В ноябре «Правмир» брал интервью у Алексея Кащеева. Мы говорили о печальных прогнозах — и Алексей Алексеевич сказал про девушку, которая в хосписе и которой уже совсем плохо. Интервью вышло, а через месяц мне написал Кащеев: «Бывают удивительные случаи — ей стало лучше, она выписалась. Вот бы почаще так ошибаться!» Мы решили сделать продолжение того материала с Алексеем Кащеевым и рассказать про его пациентку.
Сначала заболело колено…
— Как все началось?
— В 2019 году у меня впервые заболело колено. Ну, болит и болит. А потом началась такая боль, что ни спать, ни есть не могла. Пошла к врачу.
Первое обращение было неудачное — я украинка из Донецка, без российского паспорта, я не была прикреплена к поликлинике. Пришлось идти в частную клинику. Мне там назначили какие-то ненужные исследования, денег содрали немеряно, другие врачи потом только головой качали. Диагноз так и не поставили, а время шло.
Потом, к счастью, подсказали мне хорошего невролога в государственной поликлинике, у которого часть приема за деньги. Он сразу назначил мне МРТ спины, выписал обезболивающие, которые не помогали.
Пришли результаты МРТ. Врач, не дожидаясь приема, позвонил мне по телефону и сказал, что в позвоночнике большая опухоль и нужно срочно к нейрохирургам.
Немного пытался меня утешить, говорил «все будет хорошо», дал направление в больницу, где работал Алексей Алексеевич Кащеев.
— Каким был первый день после получения диагноза?
— Сначала шок. Осознание приходило постепенно. Я работала хостес в ресторане, вела довольно активную жизнь. Стало ясно, что этой жизни больше не будет. Вместо нее меня ждет операция на позвоночнике, и это очень страшно.
Позвонила матери в Донецк, плакала, а она меня успокаивала. Если бы мы плакали вдвоем, было бы тяжелее.
Потом я позвонила на работу, сказала, что я больше не выйду. Подъехала, получила расчет.
А дальше — подружки и алкоголь. Уж говорю как есть. Пожаловаться надо было, рассказать. Мой молодой человек, конечно, меня поддерживал.

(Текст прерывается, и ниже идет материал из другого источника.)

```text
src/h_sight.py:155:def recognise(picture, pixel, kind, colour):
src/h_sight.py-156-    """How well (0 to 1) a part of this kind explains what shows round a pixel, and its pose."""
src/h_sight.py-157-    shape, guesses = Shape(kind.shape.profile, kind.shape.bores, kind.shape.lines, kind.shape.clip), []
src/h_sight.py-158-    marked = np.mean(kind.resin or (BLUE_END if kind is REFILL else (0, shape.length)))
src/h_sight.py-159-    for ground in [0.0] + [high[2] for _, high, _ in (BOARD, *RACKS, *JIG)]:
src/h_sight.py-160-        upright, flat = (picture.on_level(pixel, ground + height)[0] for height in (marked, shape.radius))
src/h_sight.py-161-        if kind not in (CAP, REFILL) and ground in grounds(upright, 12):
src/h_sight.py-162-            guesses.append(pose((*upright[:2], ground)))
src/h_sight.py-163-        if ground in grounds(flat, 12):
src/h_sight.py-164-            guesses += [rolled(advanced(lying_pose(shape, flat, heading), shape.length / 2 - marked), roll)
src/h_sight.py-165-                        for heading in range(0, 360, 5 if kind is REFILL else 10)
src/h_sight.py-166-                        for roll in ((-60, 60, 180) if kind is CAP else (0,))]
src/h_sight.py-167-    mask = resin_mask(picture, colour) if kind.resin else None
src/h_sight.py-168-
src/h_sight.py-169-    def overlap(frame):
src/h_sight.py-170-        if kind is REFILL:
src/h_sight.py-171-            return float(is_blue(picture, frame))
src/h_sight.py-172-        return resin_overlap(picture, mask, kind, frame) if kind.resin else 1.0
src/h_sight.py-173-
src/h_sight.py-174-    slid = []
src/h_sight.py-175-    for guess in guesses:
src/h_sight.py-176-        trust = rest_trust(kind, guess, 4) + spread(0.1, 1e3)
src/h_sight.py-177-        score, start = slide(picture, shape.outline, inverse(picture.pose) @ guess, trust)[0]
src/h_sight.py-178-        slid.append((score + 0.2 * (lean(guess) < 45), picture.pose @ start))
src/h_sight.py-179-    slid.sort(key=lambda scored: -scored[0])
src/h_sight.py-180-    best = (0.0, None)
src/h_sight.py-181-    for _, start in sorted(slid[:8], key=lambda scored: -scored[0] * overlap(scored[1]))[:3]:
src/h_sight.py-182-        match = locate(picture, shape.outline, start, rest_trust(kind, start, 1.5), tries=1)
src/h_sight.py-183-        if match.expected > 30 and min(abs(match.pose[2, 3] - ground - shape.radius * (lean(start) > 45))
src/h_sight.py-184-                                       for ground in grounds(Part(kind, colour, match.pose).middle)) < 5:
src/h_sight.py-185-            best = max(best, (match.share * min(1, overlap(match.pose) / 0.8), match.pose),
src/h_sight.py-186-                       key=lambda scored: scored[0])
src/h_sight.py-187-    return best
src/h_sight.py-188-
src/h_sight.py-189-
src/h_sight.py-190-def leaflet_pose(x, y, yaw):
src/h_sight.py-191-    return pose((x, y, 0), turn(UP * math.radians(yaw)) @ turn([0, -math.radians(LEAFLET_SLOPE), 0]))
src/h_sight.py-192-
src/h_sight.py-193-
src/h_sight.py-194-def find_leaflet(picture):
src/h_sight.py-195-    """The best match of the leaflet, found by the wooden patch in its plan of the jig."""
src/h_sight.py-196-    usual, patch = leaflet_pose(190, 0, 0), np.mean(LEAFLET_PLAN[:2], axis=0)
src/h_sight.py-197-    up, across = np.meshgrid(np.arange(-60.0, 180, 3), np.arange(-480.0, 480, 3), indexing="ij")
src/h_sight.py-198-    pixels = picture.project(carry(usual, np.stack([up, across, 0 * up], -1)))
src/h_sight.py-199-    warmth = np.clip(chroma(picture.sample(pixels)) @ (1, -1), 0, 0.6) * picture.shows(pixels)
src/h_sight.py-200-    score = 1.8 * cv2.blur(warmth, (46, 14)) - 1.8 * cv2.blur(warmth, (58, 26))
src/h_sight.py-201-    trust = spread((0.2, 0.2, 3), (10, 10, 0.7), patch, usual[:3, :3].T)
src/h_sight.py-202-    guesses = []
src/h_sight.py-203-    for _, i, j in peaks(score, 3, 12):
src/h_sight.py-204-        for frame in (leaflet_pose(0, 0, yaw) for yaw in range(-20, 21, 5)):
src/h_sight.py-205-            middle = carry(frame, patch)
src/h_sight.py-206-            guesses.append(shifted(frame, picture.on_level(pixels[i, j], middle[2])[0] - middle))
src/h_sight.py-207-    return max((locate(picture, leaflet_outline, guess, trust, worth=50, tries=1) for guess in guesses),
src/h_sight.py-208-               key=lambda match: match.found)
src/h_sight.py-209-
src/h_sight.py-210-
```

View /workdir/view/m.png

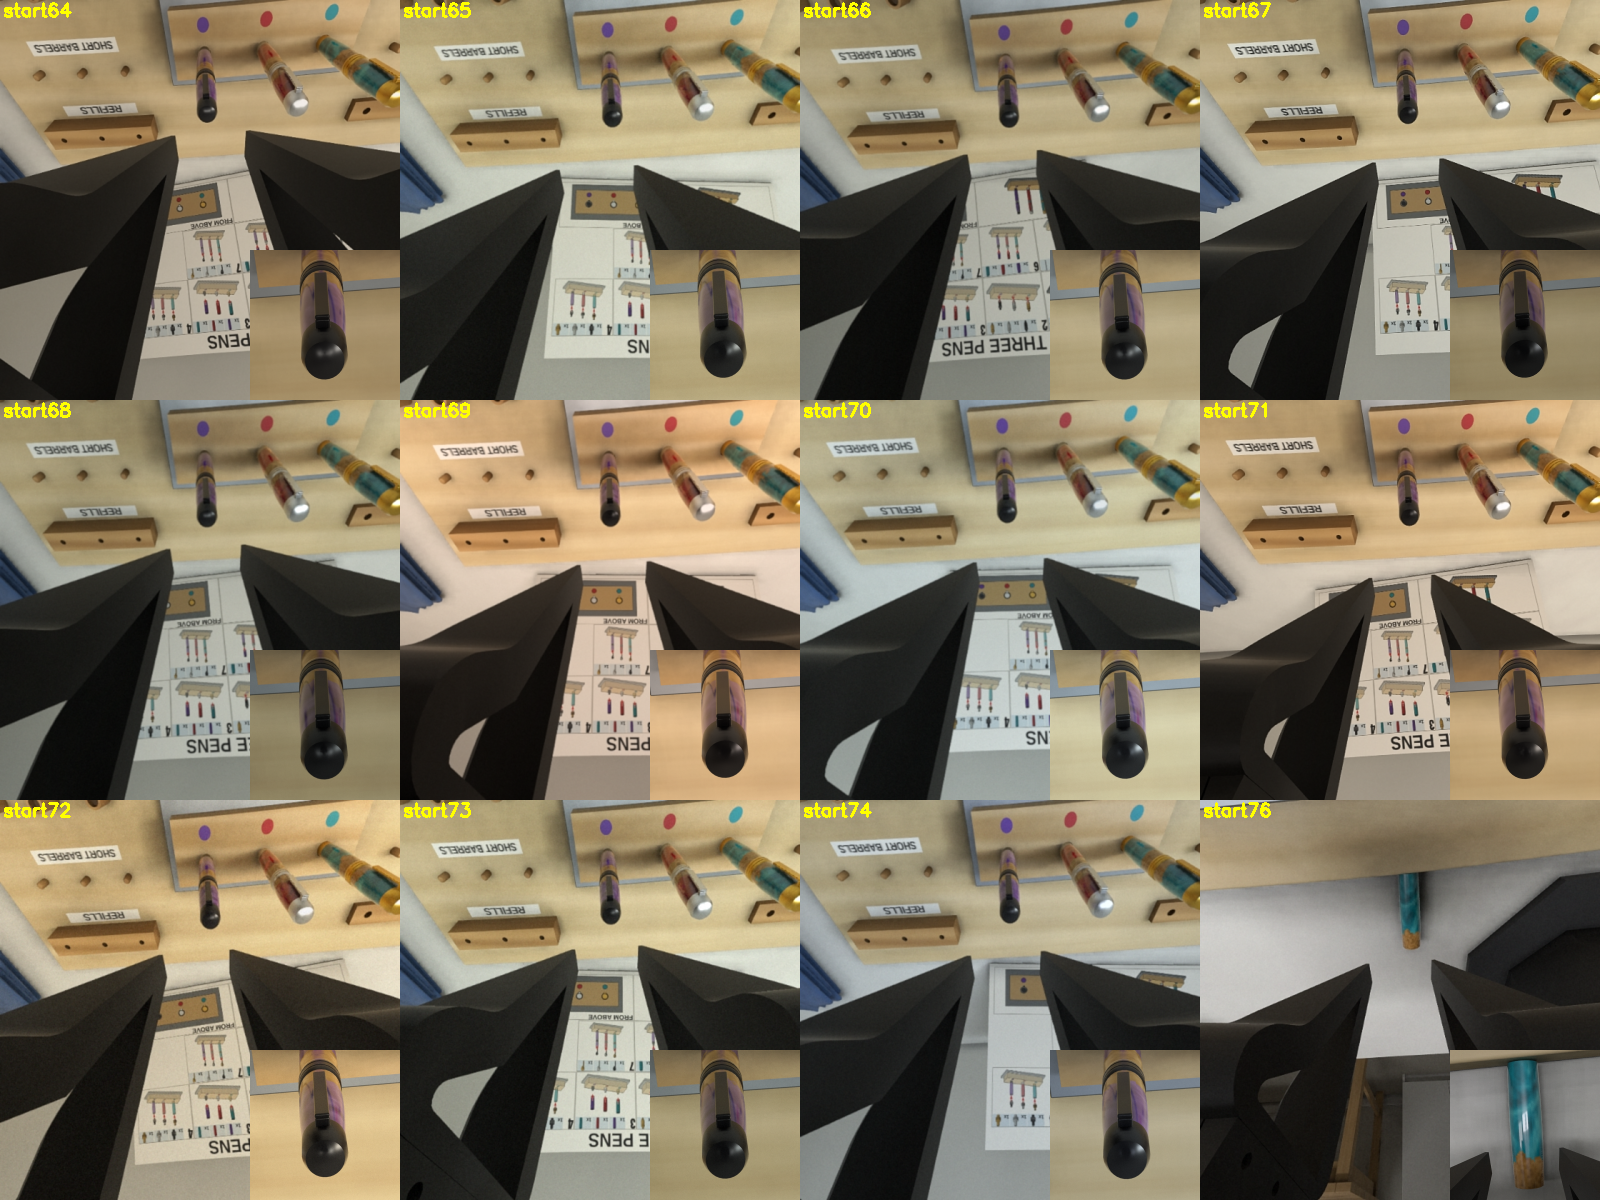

Увы, он сейчас живет за границей, и мы общаемся по телефону. Все равно его человеческое участие мне очень важно.
— Ты не сразу узнала, что опухоль злокачественная?
— Сначала мне говорили, что доброкачественная, удалить — и проблем не будет. Гистология тоже показала, что это не рак. А после третьей операции стало окончательно ясно, что рак.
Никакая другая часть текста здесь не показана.